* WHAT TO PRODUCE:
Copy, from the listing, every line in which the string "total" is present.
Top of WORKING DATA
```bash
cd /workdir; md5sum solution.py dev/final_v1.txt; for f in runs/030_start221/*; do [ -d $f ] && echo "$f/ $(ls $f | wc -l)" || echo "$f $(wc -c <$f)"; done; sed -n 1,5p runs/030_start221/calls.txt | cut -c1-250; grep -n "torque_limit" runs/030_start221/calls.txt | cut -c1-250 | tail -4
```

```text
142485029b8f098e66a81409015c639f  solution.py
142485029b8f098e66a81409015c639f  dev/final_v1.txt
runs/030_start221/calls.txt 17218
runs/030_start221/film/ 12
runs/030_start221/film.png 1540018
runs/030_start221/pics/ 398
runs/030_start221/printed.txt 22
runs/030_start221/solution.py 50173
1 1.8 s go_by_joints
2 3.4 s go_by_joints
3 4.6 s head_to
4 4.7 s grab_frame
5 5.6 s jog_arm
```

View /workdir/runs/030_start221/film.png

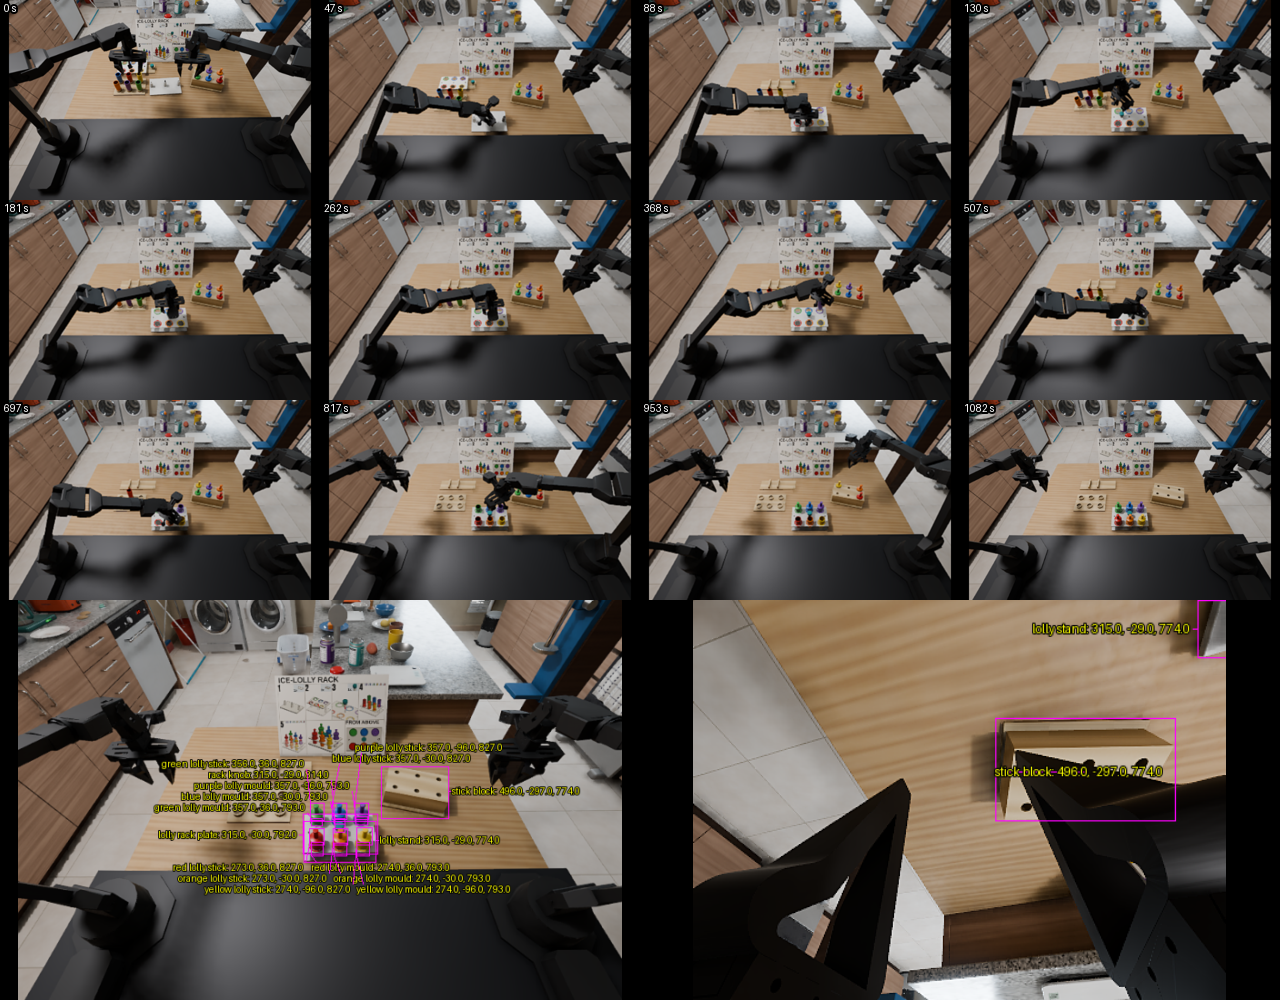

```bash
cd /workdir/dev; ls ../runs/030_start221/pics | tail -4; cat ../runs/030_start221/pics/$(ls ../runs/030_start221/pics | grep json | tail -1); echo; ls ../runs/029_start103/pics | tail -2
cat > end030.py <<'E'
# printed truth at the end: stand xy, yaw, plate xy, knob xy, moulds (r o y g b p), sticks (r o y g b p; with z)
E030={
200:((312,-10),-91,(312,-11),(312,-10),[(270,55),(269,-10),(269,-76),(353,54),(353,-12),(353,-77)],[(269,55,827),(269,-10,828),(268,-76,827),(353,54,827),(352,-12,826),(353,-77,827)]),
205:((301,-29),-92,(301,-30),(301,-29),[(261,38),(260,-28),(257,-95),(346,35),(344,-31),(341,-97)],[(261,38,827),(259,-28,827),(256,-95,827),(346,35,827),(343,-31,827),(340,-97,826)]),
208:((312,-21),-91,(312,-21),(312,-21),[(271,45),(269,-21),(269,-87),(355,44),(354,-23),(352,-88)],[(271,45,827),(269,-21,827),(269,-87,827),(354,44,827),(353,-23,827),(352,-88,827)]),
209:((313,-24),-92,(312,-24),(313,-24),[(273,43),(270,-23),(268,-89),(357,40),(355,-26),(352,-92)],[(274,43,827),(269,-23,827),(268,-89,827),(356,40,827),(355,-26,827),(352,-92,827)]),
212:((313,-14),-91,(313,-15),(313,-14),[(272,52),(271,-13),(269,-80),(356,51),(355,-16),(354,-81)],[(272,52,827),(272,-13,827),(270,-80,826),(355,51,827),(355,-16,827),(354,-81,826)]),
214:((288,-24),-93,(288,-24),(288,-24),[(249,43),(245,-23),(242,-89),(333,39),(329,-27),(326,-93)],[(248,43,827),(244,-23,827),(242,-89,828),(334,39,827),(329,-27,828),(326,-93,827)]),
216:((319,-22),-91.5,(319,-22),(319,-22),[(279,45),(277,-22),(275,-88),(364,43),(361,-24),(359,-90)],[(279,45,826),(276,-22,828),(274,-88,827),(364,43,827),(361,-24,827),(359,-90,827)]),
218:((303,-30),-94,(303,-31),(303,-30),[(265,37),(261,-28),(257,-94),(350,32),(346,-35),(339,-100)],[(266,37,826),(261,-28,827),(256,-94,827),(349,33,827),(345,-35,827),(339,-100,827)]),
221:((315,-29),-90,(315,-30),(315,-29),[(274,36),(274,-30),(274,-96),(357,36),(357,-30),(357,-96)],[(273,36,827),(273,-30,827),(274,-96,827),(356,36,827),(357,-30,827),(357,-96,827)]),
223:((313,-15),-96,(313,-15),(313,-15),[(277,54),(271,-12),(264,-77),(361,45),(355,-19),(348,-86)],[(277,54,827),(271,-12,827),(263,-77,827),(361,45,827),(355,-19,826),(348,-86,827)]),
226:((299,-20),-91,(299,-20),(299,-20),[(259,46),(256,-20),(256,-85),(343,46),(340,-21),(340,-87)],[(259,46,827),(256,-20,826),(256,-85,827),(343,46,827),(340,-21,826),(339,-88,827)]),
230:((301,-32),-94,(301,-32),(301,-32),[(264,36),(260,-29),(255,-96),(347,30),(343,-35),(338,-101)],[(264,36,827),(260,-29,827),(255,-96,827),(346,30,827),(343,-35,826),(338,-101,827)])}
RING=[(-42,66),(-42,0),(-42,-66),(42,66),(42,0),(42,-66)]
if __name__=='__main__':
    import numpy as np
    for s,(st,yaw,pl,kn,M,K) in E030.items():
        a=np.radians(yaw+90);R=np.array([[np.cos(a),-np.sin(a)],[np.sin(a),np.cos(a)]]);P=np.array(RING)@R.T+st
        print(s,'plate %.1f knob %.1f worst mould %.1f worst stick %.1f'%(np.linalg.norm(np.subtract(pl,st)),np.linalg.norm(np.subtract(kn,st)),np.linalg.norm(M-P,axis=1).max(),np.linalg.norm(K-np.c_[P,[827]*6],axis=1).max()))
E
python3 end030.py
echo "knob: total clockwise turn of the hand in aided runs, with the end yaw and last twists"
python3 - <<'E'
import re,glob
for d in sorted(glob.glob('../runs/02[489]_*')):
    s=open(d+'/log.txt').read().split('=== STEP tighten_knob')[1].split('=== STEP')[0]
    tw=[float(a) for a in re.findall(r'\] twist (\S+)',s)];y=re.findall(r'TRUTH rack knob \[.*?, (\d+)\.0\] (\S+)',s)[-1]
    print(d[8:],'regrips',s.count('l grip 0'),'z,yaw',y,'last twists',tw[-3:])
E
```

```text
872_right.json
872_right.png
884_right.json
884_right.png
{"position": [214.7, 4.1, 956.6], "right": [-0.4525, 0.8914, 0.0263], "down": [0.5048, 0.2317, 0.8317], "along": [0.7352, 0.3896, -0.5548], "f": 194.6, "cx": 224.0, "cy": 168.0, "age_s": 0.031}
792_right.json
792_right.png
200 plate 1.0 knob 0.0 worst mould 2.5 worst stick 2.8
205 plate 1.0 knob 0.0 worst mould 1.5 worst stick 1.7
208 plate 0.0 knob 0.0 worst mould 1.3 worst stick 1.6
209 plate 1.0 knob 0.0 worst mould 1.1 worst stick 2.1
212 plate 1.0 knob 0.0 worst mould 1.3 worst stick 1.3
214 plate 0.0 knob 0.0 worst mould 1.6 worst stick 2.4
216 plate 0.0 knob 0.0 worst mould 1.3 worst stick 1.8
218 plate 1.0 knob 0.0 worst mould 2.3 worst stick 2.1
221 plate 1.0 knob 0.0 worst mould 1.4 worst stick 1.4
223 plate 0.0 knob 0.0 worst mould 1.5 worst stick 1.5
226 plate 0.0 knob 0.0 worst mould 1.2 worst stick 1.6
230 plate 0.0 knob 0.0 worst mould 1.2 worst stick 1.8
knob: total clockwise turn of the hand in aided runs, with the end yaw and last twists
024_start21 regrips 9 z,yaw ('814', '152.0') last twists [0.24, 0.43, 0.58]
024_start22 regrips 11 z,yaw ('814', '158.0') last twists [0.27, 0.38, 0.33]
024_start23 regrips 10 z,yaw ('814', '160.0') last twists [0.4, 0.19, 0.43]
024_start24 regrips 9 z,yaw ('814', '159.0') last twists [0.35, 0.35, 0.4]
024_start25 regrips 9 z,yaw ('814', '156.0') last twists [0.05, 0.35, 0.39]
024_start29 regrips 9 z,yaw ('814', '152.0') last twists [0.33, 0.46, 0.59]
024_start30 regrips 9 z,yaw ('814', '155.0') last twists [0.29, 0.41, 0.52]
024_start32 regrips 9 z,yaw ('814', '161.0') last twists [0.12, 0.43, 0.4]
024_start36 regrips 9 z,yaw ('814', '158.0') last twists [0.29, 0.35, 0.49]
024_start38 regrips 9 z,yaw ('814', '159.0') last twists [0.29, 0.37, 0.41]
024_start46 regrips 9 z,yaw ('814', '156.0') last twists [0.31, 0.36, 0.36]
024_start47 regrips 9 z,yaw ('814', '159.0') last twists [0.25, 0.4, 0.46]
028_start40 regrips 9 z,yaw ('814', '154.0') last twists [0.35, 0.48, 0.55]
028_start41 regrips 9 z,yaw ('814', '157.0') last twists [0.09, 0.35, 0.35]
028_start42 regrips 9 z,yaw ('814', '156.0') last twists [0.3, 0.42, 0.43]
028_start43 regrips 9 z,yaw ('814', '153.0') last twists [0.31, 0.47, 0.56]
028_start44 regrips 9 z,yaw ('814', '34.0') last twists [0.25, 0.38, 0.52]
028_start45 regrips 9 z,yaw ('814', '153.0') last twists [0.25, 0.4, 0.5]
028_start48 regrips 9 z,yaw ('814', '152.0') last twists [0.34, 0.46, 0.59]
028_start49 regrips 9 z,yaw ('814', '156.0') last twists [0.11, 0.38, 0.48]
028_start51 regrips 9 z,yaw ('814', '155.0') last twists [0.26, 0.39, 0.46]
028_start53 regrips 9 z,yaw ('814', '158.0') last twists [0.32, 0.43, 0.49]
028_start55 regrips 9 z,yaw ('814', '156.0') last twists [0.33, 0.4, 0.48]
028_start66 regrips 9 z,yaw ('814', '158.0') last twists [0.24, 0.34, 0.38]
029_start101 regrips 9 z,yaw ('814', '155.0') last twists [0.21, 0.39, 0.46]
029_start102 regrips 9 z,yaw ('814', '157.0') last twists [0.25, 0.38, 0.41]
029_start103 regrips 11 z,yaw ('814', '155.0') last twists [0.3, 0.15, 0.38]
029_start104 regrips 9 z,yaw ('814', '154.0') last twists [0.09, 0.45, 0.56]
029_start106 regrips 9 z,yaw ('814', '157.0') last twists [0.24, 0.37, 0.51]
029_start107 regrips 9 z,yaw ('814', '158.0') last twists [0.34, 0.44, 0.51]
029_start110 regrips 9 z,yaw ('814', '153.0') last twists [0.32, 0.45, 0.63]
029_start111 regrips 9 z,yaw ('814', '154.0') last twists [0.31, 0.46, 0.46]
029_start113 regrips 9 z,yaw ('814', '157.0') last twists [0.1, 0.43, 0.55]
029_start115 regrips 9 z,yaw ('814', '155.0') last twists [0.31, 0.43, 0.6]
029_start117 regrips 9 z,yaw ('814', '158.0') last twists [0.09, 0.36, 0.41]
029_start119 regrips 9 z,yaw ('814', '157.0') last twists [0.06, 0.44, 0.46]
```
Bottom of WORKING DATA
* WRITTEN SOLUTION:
echo "knob: total clockwise turn of the hand in aided runs, with the end yaw and last twists"
knob: total clockwise turn of the hand in aided runs, with the end yaw and last twists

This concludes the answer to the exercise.